If all I have is a flathead screwdriver I leave the pads in and leverage the screwdriver against the worn pad material and backing plate for each side. This can damage the remaining pad material, so make sure you have
a replacement.

The preferred method is to use a plastic tire lever against the piston after you remove the pads. When doing either method, ensure the caliper is at the lowest point in the braking system.

3. Remove the brake pads from the caliper. This will start with the security pin that will vary in design on each system. These normally go through the backing plate of each pad and either thread to the caliper or have some sort of locking clip that secures the pads from falling out of the caliper body. Then simply pull the pads out of the caliper.

Remember, if you didn’t already push the caliper pistons back into the caliper manually, this is the time to do it with something less abrasive like a plastic tire lever. You don’t want to damage the caliper piston or seal.

4. Clean the caliper and surrounding area so it is free of dirt, debris and brake dust. Isopropyl alcohol works here, but soapy water works too.
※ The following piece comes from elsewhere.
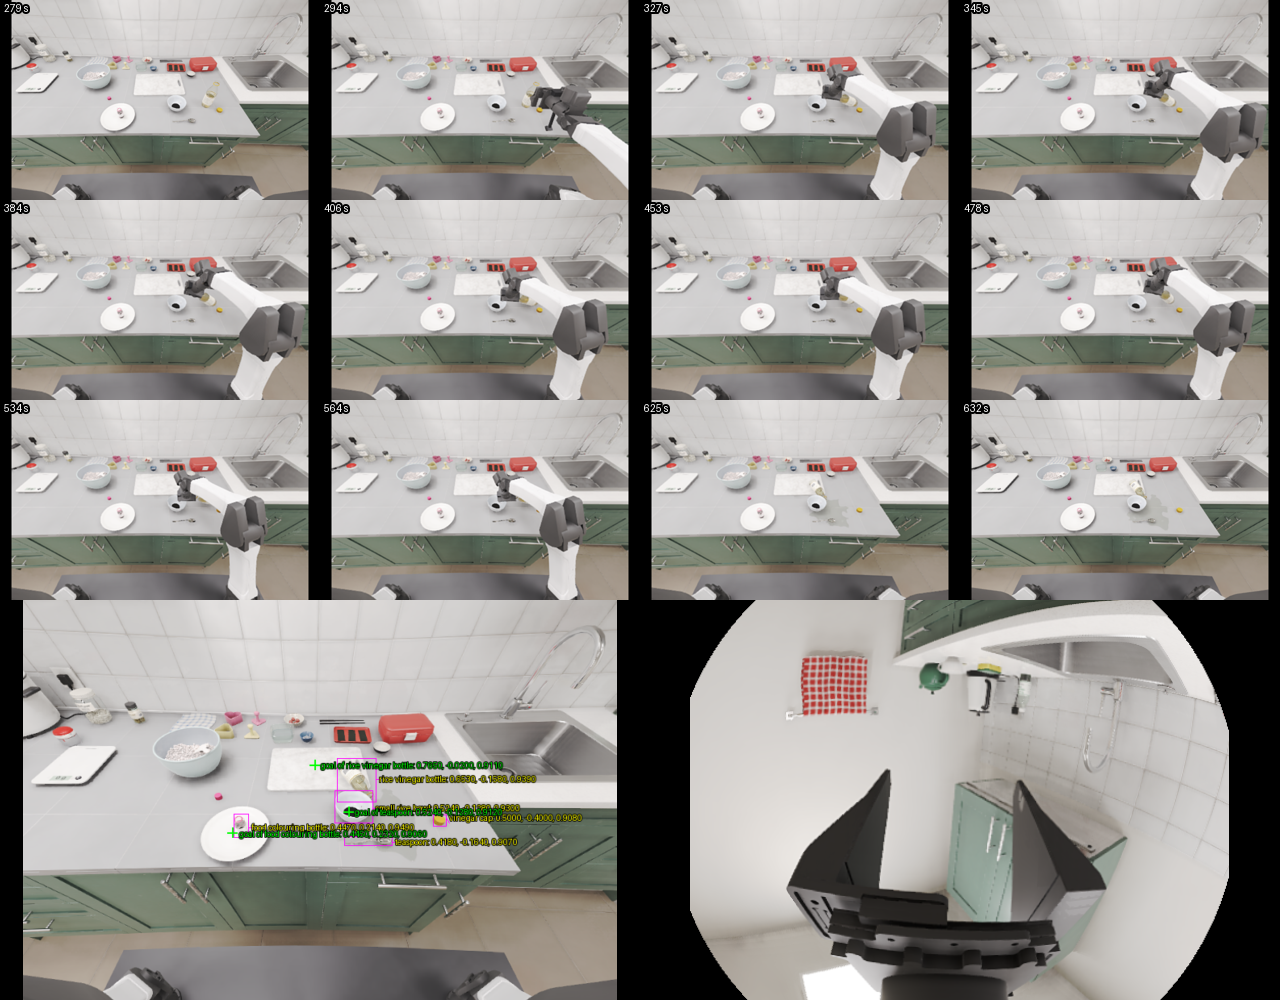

5. Now it is time to install new pads. It is important that you do not touch the pad compound, as this could contaminate them. For Shimano and SRAM pads, place the retraction spring between the pads, then with two fingers pinch the outside of each backing plate and slide them into the caliper as one complete unit. Do not try to insert them one at a time. For Campy, there is no spring, so place the pads together, compound against compound, and slide it in. The magnetic system will latch to the pad when it is in place.

For all the systems, check the backing plate for markings to ensure you have the correct pad on the correct side of the caliper. Most pads will not fit correctly if installed backwards. Reinstall the security pin, and if your new pads came with new hardware, use it as long as it matches what you removed.

Some Shimano pads come with a split pin instead of the circlip. I prefer the circlip, but if you must use the split pin, make sure to bend the slightly longer tail so it doesn’t slide out.

6. Now you need to reinstall the wheel and ensure the caliper with the new pads is centered with an even gap on each side. Now pump the lever a few times. This will reset the pads to the correct distance from the rotor.

7. The last step is the most important and most overlooked. Before you go out and test your new pads, you need to perform a bed-in procedure to gain optimal performance. Accelerate the bike to a moderate speed, and then firmly apply the brakes until you are at walking speed. Try and remain seated while applying the brakes. Repeat this process a few times.

Then accelerate the bike to a faster speed and apply the brakes until you are at walking speed. Repeat this process a few more  times. It’s important that during this process you never come to a complete stop or lock up the wheels at any point. Coming to a complete stop causes a build-up of pad material in one spot that can lead to pulsing and noisy brakes.